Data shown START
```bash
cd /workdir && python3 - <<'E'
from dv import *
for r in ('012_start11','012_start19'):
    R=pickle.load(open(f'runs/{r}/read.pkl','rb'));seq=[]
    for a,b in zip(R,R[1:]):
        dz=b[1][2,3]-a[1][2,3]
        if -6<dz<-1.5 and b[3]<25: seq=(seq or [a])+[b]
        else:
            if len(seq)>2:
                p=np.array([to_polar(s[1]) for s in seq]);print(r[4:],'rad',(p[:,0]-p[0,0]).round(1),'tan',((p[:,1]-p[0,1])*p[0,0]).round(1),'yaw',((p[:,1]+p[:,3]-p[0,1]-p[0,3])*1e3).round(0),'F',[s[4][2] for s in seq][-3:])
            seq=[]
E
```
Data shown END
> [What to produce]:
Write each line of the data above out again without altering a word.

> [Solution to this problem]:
```bash
cd /workdir && python3 - <<'E'
from dv import *
for r in ('012_start11','012_start19'):
    R=pickle.load(open(f'runs/{r}/read.pkl','rb'));seq=[]
    for a,b in zip(R,R[1:]):
        dz=b[1][2,3]-a[1][2,3]
        if -6<dz<-1.5 and b[3]<25: seq=(seq or [a])+[b]
        else:
            if len(seq)>2:
                p=np.array([to_polar(s[1]) for s in seq]);print(r[4:],'rad',(p[:,0]-p[0,0]).round(1),'tan',((p[:,1]-p[0,1])*p[0,0]).round(1),'yaw',((p[:,1]+p[:,3]-p[0,1]-p[0,3])*1e3).round(0),'F',[s[4][2] for s in seq][-3:])
            seq=[]
E
```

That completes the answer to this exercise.